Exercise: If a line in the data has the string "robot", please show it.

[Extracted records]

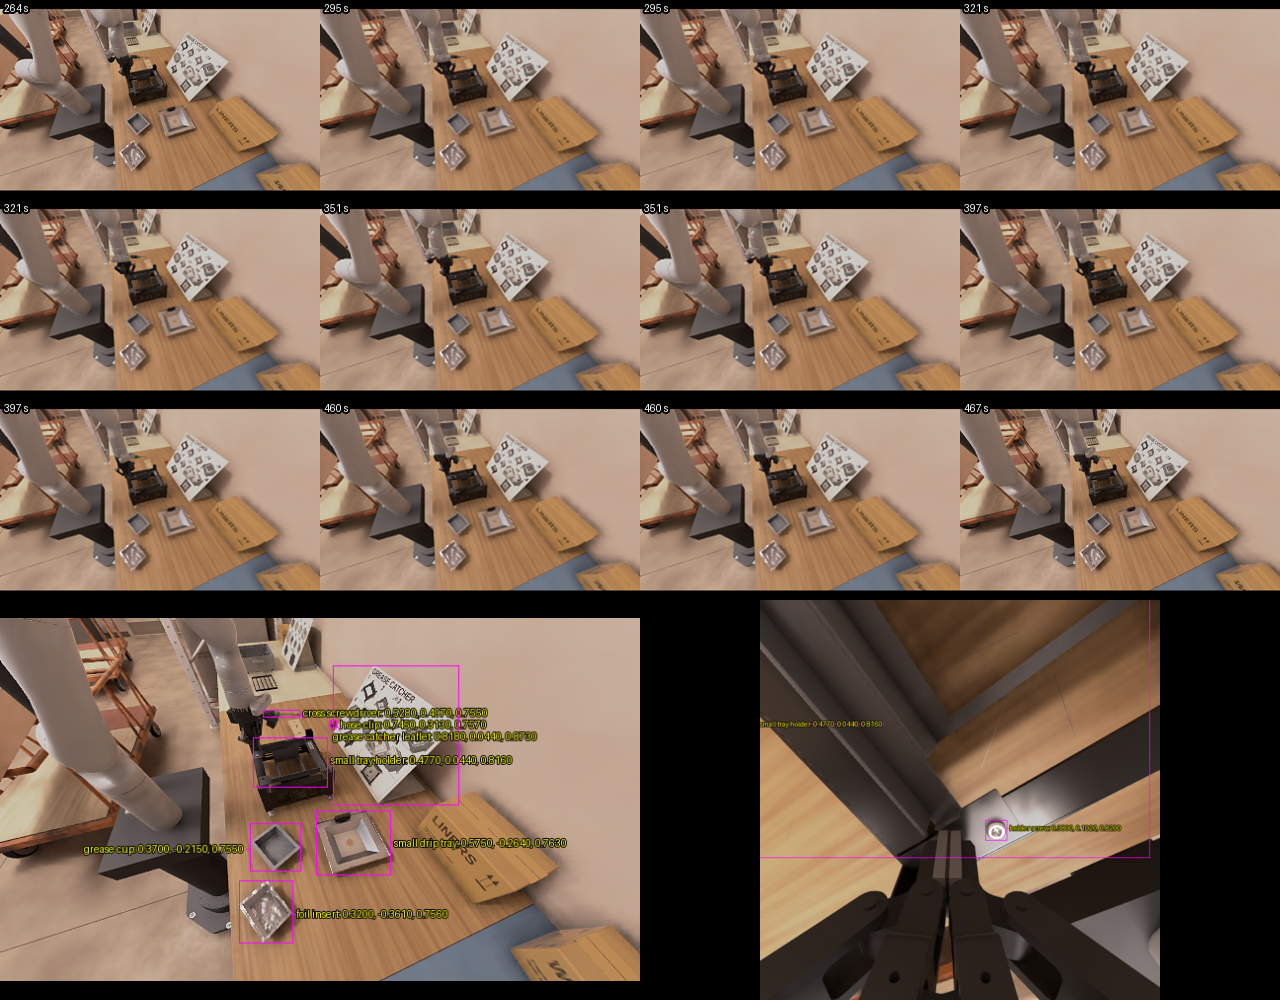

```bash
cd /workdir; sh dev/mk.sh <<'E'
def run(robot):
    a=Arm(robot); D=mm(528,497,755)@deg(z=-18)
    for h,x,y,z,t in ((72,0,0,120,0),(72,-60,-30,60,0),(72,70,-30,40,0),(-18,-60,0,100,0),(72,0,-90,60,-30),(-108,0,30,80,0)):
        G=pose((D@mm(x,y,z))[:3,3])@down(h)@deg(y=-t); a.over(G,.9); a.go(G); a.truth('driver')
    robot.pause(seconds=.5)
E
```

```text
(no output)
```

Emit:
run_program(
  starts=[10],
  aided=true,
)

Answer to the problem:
def run(robot):
    a=Arm(robot); D=mm(528,497,755)@deg(z=-18)
    robot.pause(seconds=.5)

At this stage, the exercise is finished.